I think you misunderstood my position, anything non-free including firmware that has potential insecurities, or backdoors, is a blob to me.  You are thinking of OpenBSD's thinking on blobs, but that isn't the FSF/GNU or even my belief.

Also, their commerical interests are bullshit.  I know they couldn't care less, but I in fact do care, thus I will never use anything with an intel me equivelant enabled at all, as long as I can.   

I say their commercial interests are bs, though, because the way they accomplish their goals is just... phenomenally messed up.

Its not the fact that the hardware isn't open source that is the ONLY problem, its actually the fact that it is laden with pointless DRM that requires non-free firmware to run, for, things like wifi, graphics and sound even...

sad

I knew microsoft, apple, google were bad, but I didn't know raspberrypi people were bad also...

smh...

If all hardware was under at least an mit license instead of that absurdly corrupt all rights reserved license,  that would be a step in the right direction.

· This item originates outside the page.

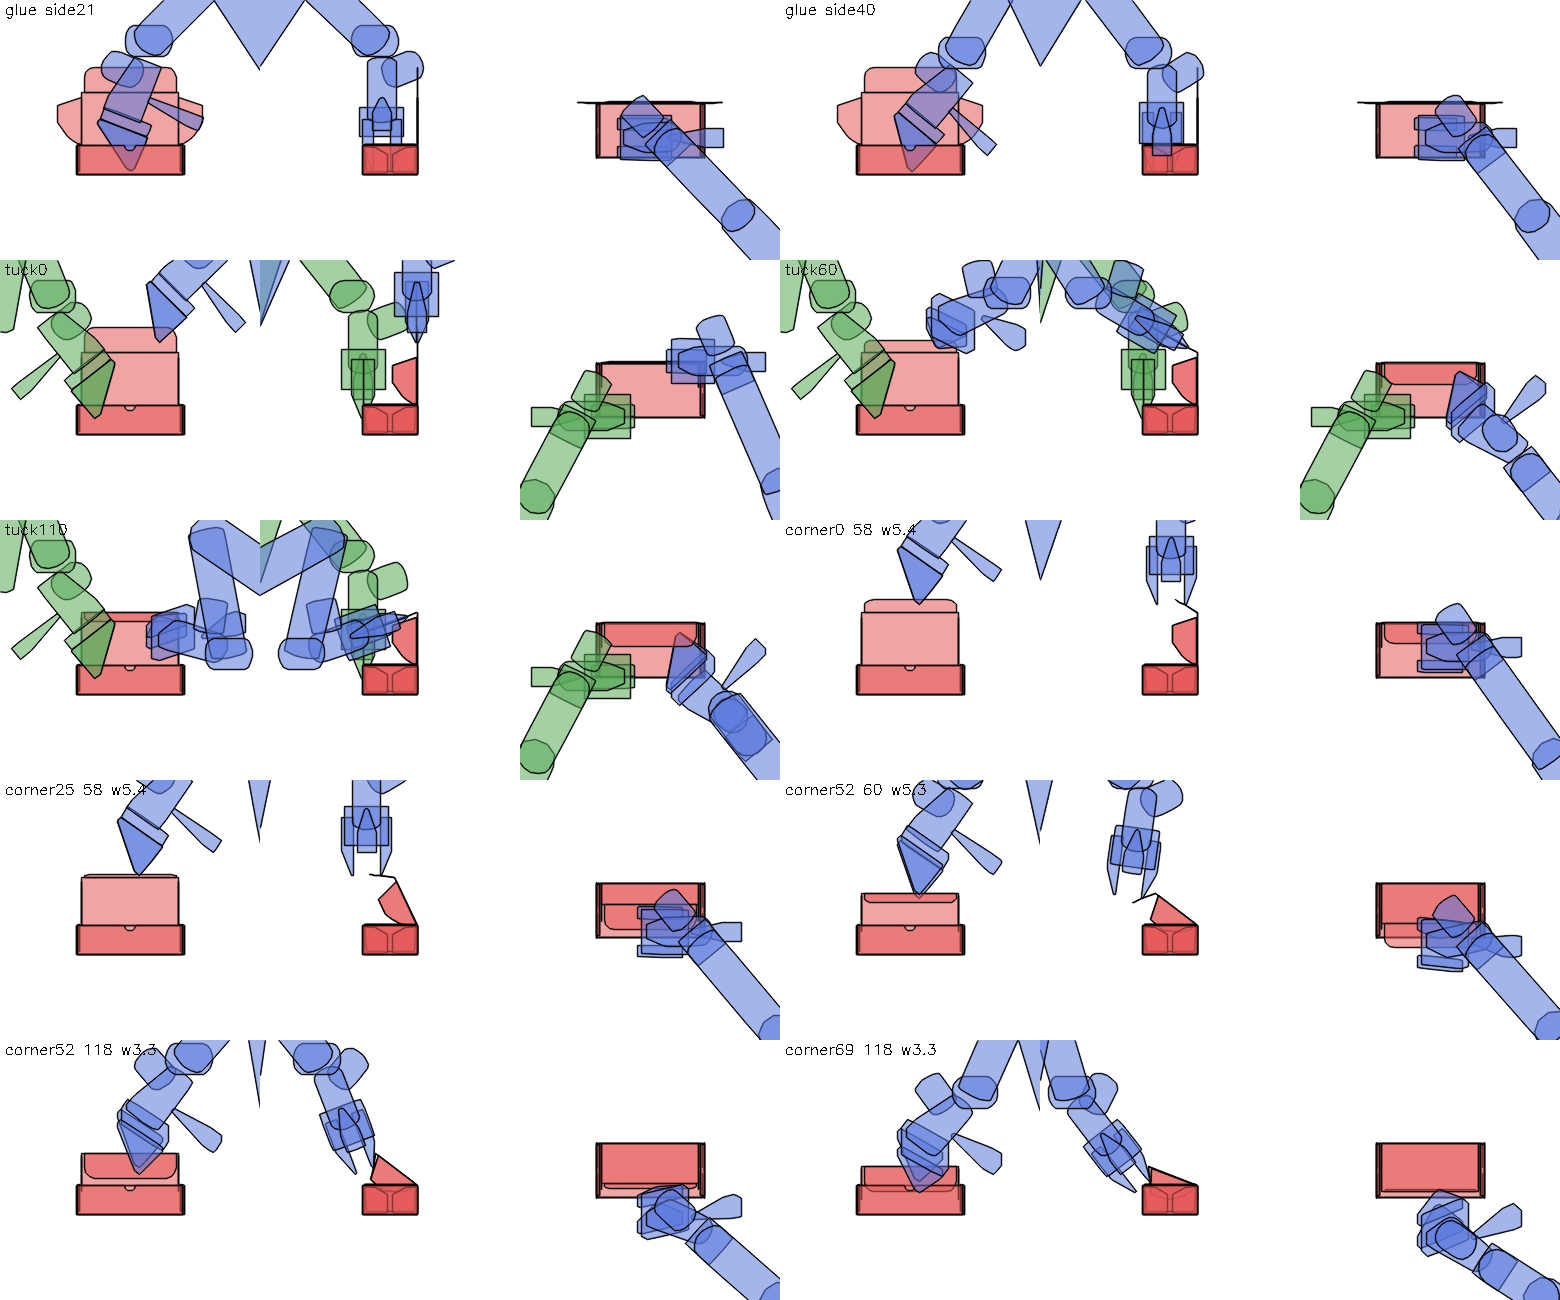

But nope, alas... that will probably never happen for most mainstream hardware.  Greed/Power is just too enticing for many of these big corporations.

I guess to end this thought, all hardware should have optionally free licenses.  Trademarks of course are a different matter as long as they don't go the road of mozilla, but yeah...

Anyways, rant done... tongue

Last edited by zapper (2021-07-13 06:46:54)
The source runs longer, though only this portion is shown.